La requalification se traduit par le calcul des droits de donation selon le barème normal (après application de l’abattement de 100 000 € par enfant), majorés d’intérêts de retard de 0,20 % par mois écoulé depuis la déclaration initiale, dans les conditions prévues par le Livre des procédures fiscales.
Seule la force majeure peut préserver l’exonération en cas de manquement : décès du donataire, invalidité majeure, mutation professionnelle imposant un changement de résidence principale. Ces cas doivent être documentés auprès de l’administration fiscale. Le régime général des frais de donation en 2026 continue alors de s’appliquer, avec le barème classique après abattement.
Foire aux questions sur la donation pour achat immobilier
La donation pour achat immobilier est un don d’argent réalisé par un parent, un grand-parent ou un arrière-grand-parent au profit de son descendant, destiné à financer l’acquisition de la résidence principale du donataire. Depuis le 15 février 2025 et jusqu’au 31 décembre 2026, un dispositif exceptionnel d’exonération permet de transmettre jusqu’à 100 000 € par donateur, avec un plafond cumulé de 300 000 € par bénéficiaire, sans aucun droit de donation à payer.

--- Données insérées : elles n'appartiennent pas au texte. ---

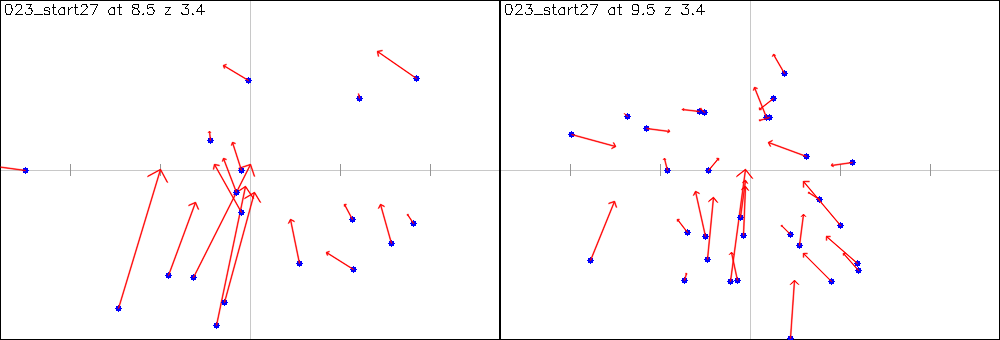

Le don manuel doit être déclaré à l’administration fiscale par le bénéficiaire dans le mois suivant sa réception, via le formulaire CERFA 2735-SD (déclaration de don manuel). Le formulaire précise le montant reçu, l’identité du donateur et l’affectation prévue des fonds. Pour les donations passées devant notaire, c’est l’acte authentique qui tient lieu de déclaration. L’enregistrement fiscal conditionne l’application de l’exonération exceptionnelle 2025-2026.
La loi de finances 2025 a introduit un dispositif d’exonération temporaire plafonné à 100 000 € par donateur et 300 000 € par bénéficiaire, applicable du 15 février 2025 au 31 décembre 2026. Les fonds doivent être utilisés dans les six mois suivant la donation pour acquérir un logement neuf ou en VEFA destiné à la résidence principale du donataire, ou financer des travaux de rénovation énergétique éligibles à MaPrimeRénov’. Le bien doit être conservé cinq ans minimum en résidence principale.
Lorsque la donation entre dans le cadre du dispositif d’exonération 2025-2026 et respecte ses conditions, aucun droit de donation n’est dû. Les frais se limitent alors aux éventuels émoluments du notaire si l’acte est rédigé devant lui (non obligatoire pour un don manuel par virement). Hors dispositif exceptionnel, la donation classique applique le barème du Code général des impôts après abattement de 100 000 € par enfant : les tranches vont de 5 % (jusqu’à 8 072 €) à 45 % (au-delà de 1 805 677 €).
Sont éligibles les logements neufs, les biens acquis en VEFA (vente en l’état futur d’achèvement), y compris en indivision ou avec usufruit, ainsi que les biens destinés à la location longue durée en résidence principale (locataire extérieur au foyer fiscal). Sont en revanche exclus : l’achat via une SCI, les terrains à bâtir, les maisons individuelles à construire, les lots en résidences services (étudiantes, seniors, médicalisées) et les acquisitions en nue-propriété seule.
Oui, les deux dispositifs se cumulent intégralement. Un parent peut transmettre à son enfant 100 000 € au titre de l’abattement de droit commun (renouvelable tous les 15 ans), auxquels s’ajoutent jusqu’à 100 000 € supplémentaires au titre du dispositif exceptionnel 2025-2026, soit 200 000 € totalement exonérés de droits. Le cumul est également possible avec le don Sarkozy de 31 865 € (article 790 G du CGI) pour les donateurs âgés de moins de 80 ans.
En cas de non-respect des conditions (utilisation des fonds au-delà de 6 mois, occupation du bien moins de 5 ans, affectation à un bien exclu du dispositif), l’administration fiscale procède à la requalification du don en donation ordinaire. Les droits de donation sont alors calculés selon le barème normal, majorés d’intérêts de retard de 0,20 % par mois écoulé depuis la déclaration initiale. Des tolérances administratives peuvent s’appliquer dans certains cas de force majeure dûment justifiés.
Sources : Ministère de la Transition écologique, impots.gouv.fr, Code général des impôts (articles 779 et 790 G), France Rénov’ — MaPrimeRénov’.